Constantly pushing others but never pushing myself


            For as long as I can remember I’ve been a pusher. I listen to what people have to say and try to make them realize how easy they can make things happen for themselves if they just try. My biggest flaw though has been the lack of pushing I’ve done for myself. You see, I’ve gotten too comfortable in my routine; too used to not trying new things, that I’ve started to doubt myself. This is where the root of my “rut” began. I felt stuck for over a year until people around me started making their own “big leaps” and the question “what next?” resurfaced in my daily thoughts. You see, I truly believe that everyone needs to do something to shock their system, jolt their perspective and inspire them to live more fulfilling lives. Sometimes that means hitting rock bottom, other times it means picking yourself up and doing something completely out of your comfort-zone. Watching others make these choices was the exact “jolt” I needed.
            The thing about growing up is that nothing last forever and the shortness of life and everything else around you becomes consuming. People will come and go, but it’s important to take what they have to offer and learn from them.

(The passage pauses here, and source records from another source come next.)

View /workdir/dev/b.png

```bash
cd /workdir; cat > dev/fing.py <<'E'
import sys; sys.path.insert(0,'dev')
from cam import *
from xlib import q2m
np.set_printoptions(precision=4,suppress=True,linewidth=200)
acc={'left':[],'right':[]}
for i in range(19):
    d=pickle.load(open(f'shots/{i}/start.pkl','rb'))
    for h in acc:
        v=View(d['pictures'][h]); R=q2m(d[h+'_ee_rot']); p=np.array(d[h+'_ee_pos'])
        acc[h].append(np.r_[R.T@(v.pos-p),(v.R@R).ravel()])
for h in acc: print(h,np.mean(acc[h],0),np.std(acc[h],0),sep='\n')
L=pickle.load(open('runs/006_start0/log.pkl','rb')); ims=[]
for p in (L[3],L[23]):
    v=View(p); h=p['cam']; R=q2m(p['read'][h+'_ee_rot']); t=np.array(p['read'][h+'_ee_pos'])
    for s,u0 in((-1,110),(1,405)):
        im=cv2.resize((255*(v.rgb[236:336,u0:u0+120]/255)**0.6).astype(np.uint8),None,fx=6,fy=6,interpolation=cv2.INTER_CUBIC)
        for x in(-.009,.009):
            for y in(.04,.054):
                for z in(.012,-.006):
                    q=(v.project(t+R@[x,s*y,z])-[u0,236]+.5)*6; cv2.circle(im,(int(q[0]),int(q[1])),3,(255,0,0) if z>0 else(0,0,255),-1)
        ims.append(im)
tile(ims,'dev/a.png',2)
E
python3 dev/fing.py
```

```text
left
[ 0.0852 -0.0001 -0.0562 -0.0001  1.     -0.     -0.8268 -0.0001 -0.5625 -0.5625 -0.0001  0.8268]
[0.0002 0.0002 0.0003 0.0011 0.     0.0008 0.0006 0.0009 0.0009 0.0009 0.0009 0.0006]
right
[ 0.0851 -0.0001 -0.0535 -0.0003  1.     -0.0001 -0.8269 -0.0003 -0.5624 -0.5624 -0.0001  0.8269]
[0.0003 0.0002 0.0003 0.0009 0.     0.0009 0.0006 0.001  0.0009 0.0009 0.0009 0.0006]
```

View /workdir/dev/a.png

Sometimes the most inspiring people will be a blip in your over all timeline, but that small moment can mean the difference between absorbing the time you have or letting it pass you by.
It’s easy to get caught up in work, relationships and school which makes it even more easy to forget who you are and what you want. At twenty-three I’m not entirely sure I know the complete answers to those questions, but what I do know is that I’m doing everything I can to figure it out.